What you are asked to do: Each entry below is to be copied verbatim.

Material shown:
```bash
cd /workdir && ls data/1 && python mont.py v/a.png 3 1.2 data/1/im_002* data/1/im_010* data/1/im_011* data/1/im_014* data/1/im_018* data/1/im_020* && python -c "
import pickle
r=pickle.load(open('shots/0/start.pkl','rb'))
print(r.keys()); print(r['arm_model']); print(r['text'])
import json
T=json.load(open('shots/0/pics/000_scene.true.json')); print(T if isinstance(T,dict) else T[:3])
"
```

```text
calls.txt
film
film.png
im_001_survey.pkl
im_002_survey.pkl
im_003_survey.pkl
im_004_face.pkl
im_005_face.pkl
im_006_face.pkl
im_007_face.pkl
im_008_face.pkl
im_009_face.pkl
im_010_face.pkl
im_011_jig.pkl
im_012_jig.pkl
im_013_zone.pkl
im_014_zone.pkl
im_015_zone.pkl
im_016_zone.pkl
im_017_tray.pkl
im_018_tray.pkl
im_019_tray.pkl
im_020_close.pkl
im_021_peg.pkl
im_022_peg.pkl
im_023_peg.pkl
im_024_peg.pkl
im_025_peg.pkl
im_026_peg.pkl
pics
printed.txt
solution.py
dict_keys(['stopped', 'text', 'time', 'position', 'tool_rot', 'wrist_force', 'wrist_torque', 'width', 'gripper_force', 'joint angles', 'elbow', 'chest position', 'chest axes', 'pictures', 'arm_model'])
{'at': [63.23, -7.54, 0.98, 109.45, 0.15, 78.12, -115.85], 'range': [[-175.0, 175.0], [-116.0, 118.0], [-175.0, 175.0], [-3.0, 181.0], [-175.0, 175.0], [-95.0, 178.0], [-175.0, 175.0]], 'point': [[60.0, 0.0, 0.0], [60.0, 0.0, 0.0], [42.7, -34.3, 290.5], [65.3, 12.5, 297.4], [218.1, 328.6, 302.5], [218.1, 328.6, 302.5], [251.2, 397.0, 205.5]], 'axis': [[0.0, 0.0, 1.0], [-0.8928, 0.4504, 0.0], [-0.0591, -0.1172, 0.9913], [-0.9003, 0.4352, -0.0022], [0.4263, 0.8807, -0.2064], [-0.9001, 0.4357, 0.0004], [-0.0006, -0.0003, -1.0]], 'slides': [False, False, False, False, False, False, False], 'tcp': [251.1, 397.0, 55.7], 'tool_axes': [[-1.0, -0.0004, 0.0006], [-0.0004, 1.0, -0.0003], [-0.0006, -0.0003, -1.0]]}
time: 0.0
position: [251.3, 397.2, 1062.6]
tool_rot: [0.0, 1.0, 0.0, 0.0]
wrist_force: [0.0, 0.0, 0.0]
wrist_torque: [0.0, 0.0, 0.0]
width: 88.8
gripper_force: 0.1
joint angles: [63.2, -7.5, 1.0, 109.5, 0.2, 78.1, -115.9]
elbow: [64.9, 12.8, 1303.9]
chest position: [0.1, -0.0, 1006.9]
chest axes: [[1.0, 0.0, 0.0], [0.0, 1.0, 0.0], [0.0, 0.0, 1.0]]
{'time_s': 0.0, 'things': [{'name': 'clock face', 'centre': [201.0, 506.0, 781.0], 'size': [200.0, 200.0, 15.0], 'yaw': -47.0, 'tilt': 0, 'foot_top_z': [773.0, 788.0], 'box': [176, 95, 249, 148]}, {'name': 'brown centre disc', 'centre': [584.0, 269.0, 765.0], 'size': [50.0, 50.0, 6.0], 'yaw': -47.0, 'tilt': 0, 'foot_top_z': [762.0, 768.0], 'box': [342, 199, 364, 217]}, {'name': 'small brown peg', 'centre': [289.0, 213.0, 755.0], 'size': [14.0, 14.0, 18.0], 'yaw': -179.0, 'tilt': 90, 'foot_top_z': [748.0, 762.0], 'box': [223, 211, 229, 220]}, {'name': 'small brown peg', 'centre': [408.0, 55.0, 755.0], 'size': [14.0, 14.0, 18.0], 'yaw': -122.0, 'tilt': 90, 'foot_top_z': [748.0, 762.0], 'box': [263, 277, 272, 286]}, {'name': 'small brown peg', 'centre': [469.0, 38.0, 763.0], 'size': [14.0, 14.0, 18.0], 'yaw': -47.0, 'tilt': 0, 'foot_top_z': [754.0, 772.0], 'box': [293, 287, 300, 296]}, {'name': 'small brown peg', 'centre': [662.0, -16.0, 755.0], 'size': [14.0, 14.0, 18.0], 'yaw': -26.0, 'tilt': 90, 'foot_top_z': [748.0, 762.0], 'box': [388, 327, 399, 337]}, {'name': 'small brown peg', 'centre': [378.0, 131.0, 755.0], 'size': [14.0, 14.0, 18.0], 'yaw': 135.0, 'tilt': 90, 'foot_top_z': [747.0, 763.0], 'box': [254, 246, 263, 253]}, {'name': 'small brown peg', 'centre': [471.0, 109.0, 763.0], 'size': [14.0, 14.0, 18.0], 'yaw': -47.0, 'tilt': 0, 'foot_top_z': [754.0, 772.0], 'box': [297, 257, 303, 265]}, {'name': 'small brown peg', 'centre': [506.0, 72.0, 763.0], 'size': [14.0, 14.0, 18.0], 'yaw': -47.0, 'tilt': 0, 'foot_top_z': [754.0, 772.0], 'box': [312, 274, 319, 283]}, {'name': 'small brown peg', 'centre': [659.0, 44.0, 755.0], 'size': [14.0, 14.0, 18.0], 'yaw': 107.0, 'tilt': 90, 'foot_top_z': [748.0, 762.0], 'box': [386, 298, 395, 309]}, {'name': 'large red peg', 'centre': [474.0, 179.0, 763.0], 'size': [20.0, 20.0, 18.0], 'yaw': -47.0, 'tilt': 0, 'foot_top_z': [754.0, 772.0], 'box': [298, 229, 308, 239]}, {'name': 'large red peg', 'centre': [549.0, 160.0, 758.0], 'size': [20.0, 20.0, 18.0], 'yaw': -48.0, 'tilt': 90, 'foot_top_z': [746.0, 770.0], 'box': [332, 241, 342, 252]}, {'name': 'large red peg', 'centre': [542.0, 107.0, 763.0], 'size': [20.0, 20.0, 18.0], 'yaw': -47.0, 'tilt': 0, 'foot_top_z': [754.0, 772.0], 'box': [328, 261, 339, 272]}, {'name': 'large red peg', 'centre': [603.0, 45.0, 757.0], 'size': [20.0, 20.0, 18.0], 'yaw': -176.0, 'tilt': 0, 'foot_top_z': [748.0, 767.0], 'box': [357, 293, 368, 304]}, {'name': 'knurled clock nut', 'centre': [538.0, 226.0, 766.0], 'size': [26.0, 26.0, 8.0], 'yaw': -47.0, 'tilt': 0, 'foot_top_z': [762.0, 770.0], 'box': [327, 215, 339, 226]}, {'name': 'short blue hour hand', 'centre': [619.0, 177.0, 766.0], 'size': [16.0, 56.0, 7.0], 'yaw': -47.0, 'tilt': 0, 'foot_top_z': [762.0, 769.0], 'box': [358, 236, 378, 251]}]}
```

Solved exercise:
```bash
cd /workdir && ls data/1 && python mont.py v/a.png 3 1.2 data/1/im_002* data/1/im_010* data/1/im_011* data/1/im_014* data/1/im_018* data/1/im_020* && python -c "
import pickle
r=pickle.load(open('shots/0/start.pkl','rb'))
print(r.keys()); print(r['arm_model']); print(r['text'])
import json
T=json.load(open('shots/0/pics/000_scene.true.json')); print(T if isinstance(T,dict) else T[:3])
"
```

```text
calls.txt
film
film.png
im_001_survey.pkl
im_002_survey.pkl
im_003_survey.pkl
im_004_face.pkl
im_005_face.pkl
im_006_face.pkl
im_007_face.pkl
im_008_face.pkl
im_009_face.pkl
im_010_face.pkl
im_011_jig.pkl
im_012_jig.pkl
im_013_zone.pkl
im_014_zone.pkl
im_015_zone.pkl
im_016_zone.pkl
im_017_tray.pkl
im_018_tray.pkl
im_019_tray.pkl
im_020_close.pkl
im_021_peg.pkl
im_022_peg.pkl
im_023_peg.pkl
im_024_peg.pkl
im_025_peg.pkl
im_026_peg.pkl
pics
printed.txt
solution.py
dict_keys(['stopped', 'text', 'time', 'position', 'tool_rot', 'wrist_force', 'wrist_torque', 'width', 'gripper_force', 'joint angles', 'elbow', 'chest position', 'chest axes', 'pictures', 'arm_model'])
{'at': [63.23, -7.54, 0.98, 109.45, 0.15, 78.12, -115.85], 'range': [[-175.0, 175.0], [-116.0, 118.0], [-175.0, 175.0], [-3.0, 181.0], [-175.0, 175.0], [-95.0, 178.0], [-175.0, 175.0]], 'point': [[60.0, 0.0, 0.0], [60.0, 0.0, 0.0], [42.7, -34.3, 290.5], [65.3, 12.5, 297.4], [218.1, 328.6, 302.5], [218.1, 328.6, 302.5], [251.2, 397.0, 205.5]], 'axis': [[0.0, 0.0, 1.0], [-0.8928, 0.4504, 0.0], [-0.0591, -0.1172, 0.9913], [-0.9003, 0.4352, -0.0022], [0.4263, 0.8807, -0.2064], [-0.9001, 0.4357, 0.0004], [-0.0006, -0.0003, -1.0]], 'slides': [False, False, False, False, False, False, False], 'tcp': [251.1, 397.0, 55.7], 'tool_axes': [[-1.0, -0.0004, 0.0006], [-0.0004, 1.0, -0.0003], [-0.0006, -0.0003, -1.0]]}
time: 0.0
position: [251.3, 397.2, 1062.6]
tool_rot: [0.0, 1.0, 0.0, 0.0]
wrist_force: [0.0, 0.0, 0.0]
wrist_torque: [0.0, 0.0, 0.0]
width: 88.8
gripper_force: 0.1
joint angles: [63.2, -7.5, 1.0, 109.5, 0.2, 78.1, -115.9]
elbow: [64.9, 12.8, 1303.9]
chest position: [0.1, -0.0, 1006.9]
chest axes: [[1.0, 0.0, 0.0], [0.0, 1.0, 0.0], [0.0, 0.0, 1.0]]
{'time_s': 0.0, 'things': [{'name': 'clock face', 'centre': [201.0, 506.0, 781.0], 'size': [200.0, 200.0, 15.0], 'yaw': -47.0, 'tilt': 0, 'foot_top_z': [773.0, 788.0], 'box': [176, 95, 249, 148]}, {'name': 'brown centre disc', 'centre': [584.0, 269.0, 765.0], 'size': [50.0, 50.0, 6.0], 'yaw': -47.0, 'tilt': 0, 'foot_top_z': [762.0, 768.0], 'box': [342, 199, 364, 217]}, {'name': 'small brown peg', 'centre': [289.0, 213.0, 755.0], 'size': [14.0, 14.0, 18.0], 'yaw': -179.0, 'tilt': 90, 'foot_top_z': [748.0, 762.0], 'box': [223, 211, 229, 220]}, {'name': 'small brown peg', 'centre': [408.0, 55.0, 755.0], 'size': [14.0, 14.0, 18.0], 'yaw': -122.0, 'tilt': 90, 'foot_top_z': [748.0, 762.0], 'box': [263, 277, 272, 286]}, {'name': 'small brown peg', 'centre': [469.0, 38.0, 763.0], 'size': [14.0, 14.0, 18.0], 'yaw': -47.0, 'tilt': 0, 'foot_top_z': [754.0, 772.0], 'box': [293, 287, 300, 296]}, {'name': 'small brown peg', 'centre': [662.0, -16.0, 755.0], 'size': [14.0, 14.0, 18.0], 'yaw': -26.0, 'tilt': 90, 'foot_top_z': [748.0, 762.0], 'box': [388, 327, 399, 337]}, {'name': 'small brown peg', 'centre': [378.0, 131.0, 755.0], 'size': [14.0, 14.0, 18.0], 'yaw': 135.0, 'tilt': 90, 'foot_top_z': [747.0, 763.0], 'box': [254, 246, 263, 253]}, {'name': 'small brown peg', 'centre': [471.0, 109.0, 763.0], 'size': [14.0, 14.0, 18.0], 'yaw': -47.0, 'tilt': 0, 'foot_top_z': [754.0, 772.0], 'box': [297, 257, 303, 265]}, {'name': 'small brown peg', 'centre': [506.0, 72.0, 763.0], 'size': [14.0, 14.0, 18.0], 'yaw': -47.0, 'tilt': 0, 'foot_top_z': [754.0, 772.0], 'box': [312, 274, 319, 283]}, {'name': 'small brown peg', 'centre': [659.0, 44.0, 755.0], 'size': [14.0, 14.0, 18.0], 'yaw': 107.0, 'tilt': 90, 'foot_top_z': [748.0, 762.0], 'box': [386, 298, 395, 309]}, {'name': 'large red peg', 'centre': [474.0, 179.0, 763.0], 'size': [20.0, 20.0, 18.0], 'yaw': -47.0, 'tilt': 0, 'foot_top_z': [754.0, 772.0], 'box': [298, 229, 308, 239]}, {'name': 'large red peg', 'centre': [549.0, 160.0, 758.0], 'size': [20.0, 20.0, 18.0], 'yaw': -48.0, 'tilt': 90, 'foot_top_z': [746.0, 770.0], 'box': [332, 241, 342, 252]}, {'name': 'large red peg', 'centre': [542.0, 107.0, 763.0], 'size': [20.0, 20.0, 18.0], 'yaw': -47.0, 'tilt': 0, 'foot_top_z': [754.0, 772.0], 'box': [328, 261, 339, 272]}, {'name': 'large red peg', 'centre': [603.0, 45.0, 757.0], 'size': [20.0, 20.0, 18.0], 'yaw': -176.0, 'tilt': 0, 'foot_top_z': [748.0, 767.0], 'box': [357, 293, 368, 304]}, {'name': 'knurled clock nut', 'centre': [538.0, 226.0, 766.0], 'size': [26.0, 26.0, 8.0], 'yaw': -47.0, 'tilt': 0, 'foot_top_z': [762.0, 770.0], 'box': [327, 215, 339, 226]}, {'name': 'short blue hour hand', 'centre': [619.0, 177.0, 766.0], 'size': [16.0, 56.0, 7.0], 'yaw': -47.0, 'tilt': 0, 'foot_top_z': [762.0, 769.0], 'box': [358, 236, 378, 251]}]}
```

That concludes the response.